Mem's books with Penguin include Where is the Green Sheep?, Hunwick's Egg, A Particular Cow, Where The Giant Sleeps, Ten Little Fingers and Ten Little Toes, Hello Baby!, The Goblin and the Empty Chair, A Giraffe in the Bath and most recently Baby Bedtime. She lives in Adelaide, Australia.
Murong Xuecun
Murong Xuecun is one of contemporary China’s most celebrated authors and the winner of the 2010 People’s Literature Prize for his most recent book The Missing Ingredient.
Born in 1974 in China’s North East, Murong spent his childhood in Jilin province. In 1996 he graduated from China University of Political Science and Law in Beijing. Afterwards he worked as an HR manager for a cosmetics company. He started to write in 2001. In 2002. when his novel Leave Me Alone: A novel of Chengdu (published in China as Chengdu Please Forget Me Tonight) took China by storm, Murong gave up his job and devoted himself to writing full time.
Having declined membership of the China Writers’ Society, he is regarded as an ‘independent’ writer. In the past few years he has travelled around China, living in Chengdu, Shenzhen, Hangzhou, Hainan Island and Lhasa. He currently lives in Guangzhou where he runs an advertising company. His other four books include Heaven on the Left, Shenzhen on the Right, Countless People Die of Greed and, in October 2008, released Dancing Through Red Dust which has sold an estimated 100,000 copies in China.
On the night he was awarded the 2010 People’s Literature Prize, Murong intended to give a speech criticising China’s censorship of writers. The speech was to include the following: “The only reality is that we cannot speak reality. The only viewpoint is that we cannot have a viewpoint. We cannot criticise the system, cannot discuss things.
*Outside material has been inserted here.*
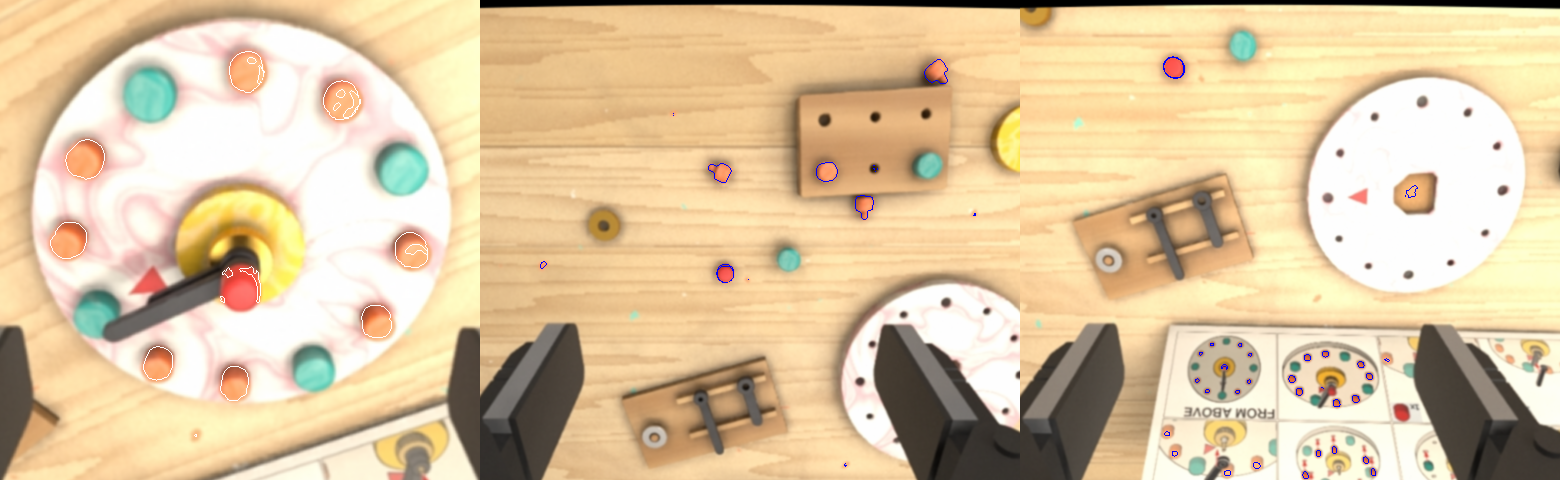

Sometimes I can’t resist thinking: has the Cultural Revolution really finished?” Murong was prevented from delivering his speech.
Archie Roach
Archie Roach’s song ‘Took the Children Away’ won an International Human Rights Achievement Award and his first album Charcoal Lane featured in US Rolling Stone magazine’s Top 50 in 1992, going gold in Australia and winning two ARIA awards. Archie’s recording history – including 12 albums, soundtracks, film and theatrical scores – has been hugely successful, hitting ARIA charts and winning awards, year in, year out.